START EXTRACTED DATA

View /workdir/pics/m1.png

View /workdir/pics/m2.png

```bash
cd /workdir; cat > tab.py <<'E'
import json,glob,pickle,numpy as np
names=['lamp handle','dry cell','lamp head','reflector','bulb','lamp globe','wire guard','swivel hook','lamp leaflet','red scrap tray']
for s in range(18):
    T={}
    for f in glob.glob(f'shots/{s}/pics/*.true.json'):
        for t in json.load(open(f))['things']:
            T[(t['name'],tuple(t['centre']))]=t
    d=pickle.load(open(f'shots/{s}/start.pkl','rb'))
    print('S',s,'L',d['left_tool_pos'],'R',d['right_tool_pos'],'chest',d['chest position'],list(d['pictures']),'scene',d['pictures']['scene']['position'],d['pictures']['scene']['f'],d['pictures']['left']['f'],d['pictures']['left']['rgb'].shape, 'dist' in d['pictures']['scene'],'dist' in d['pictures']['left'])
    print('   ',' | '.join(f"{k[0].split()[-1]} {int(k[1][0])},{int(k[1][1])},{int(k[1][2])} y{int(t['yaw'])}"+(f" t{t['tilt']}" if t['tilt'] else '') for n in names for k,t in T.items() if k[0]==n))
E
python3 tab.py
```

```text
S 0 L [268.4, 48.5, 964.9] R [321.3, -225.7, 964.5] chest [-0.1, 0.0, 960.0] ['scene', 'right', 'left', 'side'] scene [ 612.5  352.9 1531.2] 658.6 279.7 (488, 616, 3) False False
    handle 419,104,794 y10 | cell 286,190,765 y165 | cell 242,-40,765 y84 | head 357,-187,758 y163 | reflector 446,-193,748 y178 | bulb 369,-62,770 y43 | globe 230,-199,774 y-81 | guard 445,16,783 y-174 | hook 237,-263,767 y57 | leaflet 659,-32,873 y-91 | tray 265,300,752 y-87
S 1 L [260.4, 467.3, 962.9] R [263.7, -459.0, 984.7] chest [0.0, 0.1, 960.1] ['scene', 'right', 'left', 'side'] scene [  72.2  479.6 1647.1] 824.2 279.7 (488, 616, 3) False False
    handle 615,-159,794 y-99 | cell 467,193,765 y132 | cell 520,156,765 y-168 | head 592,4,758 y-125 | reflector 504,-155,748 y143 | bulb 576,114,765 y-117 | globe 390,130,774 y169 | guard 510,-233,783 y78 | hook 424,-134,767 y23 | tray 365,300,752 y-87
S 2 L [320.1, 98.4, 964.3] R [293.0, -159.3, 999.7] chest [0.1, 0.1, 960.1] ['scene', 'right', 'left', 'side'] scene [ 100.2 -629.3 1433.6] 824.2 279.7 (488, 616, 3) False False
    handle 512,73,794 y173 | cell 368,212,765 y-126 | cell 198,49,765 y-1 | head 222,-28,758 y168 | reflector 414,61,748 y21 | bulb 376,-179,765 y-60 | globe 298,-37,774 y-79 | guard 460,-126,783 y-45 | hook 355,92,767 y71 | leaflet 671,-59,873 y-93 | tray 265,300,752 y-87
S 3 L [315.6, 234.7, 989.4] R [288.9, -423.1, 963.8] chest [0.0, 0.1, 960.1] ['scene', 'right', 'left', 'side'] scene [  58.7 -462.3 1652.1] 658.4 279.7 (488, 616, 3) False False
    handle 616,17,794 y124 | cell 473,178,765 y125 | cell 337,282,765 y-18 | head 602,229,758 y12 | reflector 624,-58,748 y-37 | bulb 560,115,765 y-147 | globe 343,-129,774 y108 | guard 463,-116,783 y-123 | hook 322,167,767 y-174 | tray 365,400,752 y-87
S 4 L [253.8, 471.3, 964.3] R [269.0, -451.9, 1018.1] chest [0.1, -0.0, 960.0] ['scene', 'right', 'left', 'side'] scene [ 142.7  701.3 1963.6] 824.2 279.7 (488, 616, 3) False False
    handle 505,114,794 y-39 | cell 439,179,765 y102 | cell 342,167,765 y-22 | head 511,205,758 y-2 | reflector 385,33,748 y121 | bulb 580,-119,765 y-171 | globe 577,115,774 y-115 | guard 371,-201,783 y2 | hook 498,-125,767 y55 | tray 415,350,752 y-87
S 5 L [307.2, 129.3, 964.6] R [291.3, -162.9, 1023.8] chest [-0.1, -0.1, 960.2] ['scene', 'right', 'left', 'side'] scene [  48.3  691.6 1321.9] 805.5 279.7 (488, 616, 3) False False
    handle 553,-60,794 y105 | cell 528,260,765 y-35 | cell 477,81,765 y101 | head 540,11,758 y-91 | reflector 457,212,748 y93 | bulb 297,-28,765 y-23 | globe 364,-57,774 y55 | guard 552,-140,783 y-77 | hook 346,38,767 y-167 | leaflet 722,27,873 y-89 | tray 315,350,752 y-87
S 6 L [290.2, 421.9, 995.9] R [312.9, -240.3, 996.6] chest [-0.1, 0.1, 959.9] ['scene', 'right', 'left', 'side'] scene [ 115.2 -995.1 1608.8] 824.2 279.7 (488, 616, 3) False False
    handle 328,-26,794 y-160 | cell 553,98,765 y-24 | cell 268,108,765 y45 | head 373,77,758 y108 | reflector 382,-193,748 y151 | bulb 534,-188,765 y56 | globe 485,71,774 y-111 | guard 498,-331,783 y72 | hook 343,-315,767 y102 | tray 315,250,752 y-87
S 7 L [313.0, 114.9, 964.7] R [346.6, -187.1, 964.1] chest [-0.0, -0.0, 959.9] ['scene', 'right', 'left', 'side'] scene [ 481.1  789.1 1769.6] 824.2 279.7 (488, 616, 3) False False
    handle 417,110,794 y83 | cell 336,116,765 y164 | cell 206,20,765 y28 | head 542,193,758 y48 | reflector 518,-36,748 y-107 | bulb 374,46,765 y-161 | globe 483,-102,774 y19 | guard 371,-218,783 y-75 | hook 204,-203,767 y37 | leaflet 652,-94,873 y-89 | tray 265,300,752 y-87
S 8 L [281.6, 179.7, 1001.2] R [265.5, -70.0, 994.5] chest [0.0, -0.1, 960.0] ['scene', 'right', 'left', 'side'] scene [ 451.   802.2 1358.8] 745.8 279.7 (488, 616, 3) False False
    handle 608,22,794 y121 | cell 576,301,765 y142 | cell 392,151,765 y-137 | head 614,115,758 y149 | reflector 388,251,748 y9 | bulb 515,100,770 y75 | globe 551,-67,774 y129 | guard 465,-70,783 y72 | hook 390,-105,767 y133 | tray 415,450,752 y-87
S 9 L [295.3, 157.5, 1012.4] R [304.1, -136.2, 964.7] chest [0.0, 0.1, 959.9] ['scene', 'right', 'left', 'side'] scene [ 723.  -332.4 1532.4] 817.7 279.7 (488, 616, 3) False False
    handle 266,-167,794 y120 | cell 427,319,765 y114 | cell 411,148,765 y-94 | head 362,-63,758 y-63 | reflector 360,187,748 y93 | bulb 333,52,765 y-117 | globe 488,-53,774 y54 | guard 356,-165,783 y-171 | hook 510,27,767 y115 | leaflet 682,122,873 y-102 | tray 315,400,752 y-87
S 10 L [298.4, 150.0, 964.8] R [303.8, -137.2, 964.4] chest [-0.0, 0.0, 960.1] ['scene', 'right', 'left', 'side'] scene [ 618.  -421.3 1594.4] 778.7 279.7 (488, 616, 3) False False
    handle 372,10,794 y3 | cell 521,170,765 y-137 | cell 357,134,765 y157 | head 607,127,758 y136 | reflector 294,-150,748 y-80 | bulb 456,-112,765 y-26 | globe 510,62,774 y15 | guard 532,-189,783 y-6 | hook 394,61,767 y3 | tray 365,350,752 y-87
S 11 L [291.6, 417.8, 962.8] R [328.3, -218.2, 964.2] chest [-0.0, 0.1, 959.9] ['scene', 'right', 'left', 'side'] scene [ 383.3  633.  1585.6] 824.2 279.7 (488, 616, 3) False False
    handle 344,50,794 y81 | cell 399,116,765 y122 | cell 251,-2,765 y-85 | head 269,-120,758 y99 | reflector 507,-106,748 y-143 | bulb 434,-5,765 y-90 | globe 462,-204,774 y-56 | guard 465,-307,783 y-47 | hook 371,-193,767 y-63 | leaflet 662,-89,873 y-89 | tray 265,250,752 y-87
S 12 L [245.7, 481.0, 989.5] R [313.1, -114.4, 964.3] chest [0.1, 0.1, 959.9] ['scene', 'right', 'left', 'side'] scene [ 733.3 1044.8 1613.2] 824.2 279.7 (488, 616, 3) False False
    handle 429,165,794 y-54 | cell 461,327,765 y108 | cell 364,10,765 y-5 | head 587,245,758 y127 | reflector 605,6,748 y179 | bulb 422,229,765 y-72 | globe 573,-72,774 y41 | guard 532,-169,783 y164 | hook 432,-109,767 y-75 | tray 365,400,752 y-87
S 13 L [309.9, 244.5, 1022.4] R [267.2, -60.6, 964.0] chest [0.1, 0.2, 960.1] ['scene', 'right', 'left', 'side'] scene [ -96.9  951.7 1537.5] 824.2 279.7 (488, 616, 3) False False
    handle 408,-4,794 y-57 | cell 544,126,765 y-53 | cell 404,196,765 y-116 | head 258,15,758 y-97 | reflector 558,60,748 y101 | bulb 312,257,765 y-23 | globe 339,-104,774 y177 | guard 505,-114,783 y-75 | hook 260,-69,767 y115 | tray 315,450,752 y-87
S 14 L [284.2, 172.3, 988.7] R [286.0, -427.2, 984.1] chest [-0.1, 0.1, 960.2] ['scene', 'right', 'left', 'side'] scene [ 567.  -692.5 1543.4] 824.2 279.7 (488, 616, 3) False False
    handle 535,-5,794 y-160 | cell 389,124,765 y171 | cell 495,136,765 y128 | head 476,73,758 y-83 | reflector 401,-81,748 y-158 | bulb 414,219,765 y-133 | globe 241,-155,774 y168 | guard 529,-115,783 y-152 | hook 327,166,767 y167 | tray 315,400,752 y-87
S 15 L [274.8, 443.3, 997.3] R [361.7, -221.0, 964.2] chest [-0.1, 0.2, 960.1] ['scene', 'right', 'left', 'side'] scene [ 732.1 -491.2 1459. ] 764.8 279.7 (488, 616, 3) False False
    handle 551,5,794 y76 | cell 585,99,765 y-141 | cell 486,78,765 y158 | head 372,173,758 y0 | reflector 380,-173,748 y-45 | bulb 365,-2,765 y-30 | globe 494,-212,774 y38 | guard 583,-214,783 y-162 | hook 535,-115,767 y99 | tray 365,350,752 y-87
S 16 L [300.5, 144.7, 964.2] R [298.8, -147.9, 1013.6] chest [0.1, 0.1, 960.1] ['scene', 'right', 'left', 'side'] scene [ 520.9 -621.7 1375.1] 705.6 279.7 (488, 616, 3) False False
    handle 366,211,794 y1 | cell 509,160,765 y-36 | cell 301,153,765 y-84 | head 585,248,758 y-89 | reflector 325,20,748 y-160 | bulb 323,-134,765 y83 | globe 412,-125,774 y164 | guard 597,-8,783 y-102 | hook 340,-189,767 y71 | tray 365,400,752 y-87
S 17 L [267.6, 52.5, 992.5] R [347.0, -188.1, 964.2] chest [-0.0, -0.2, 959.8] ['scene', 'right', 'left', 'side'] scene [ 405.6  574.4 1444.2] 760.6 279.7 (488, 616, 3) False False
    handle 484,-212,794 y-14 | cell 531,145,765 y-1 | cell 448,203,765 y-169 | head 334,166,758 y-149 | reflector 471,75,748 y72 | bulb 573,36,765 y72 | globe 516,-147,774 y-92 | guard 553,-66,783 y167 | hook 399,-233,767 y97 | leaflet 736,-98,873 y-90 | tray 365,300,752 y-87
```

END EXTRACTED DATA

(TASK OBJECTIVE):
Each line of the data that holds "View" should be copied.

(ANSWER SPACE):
View /workdir/pics/m1.png
View /workdir/pics/m2.png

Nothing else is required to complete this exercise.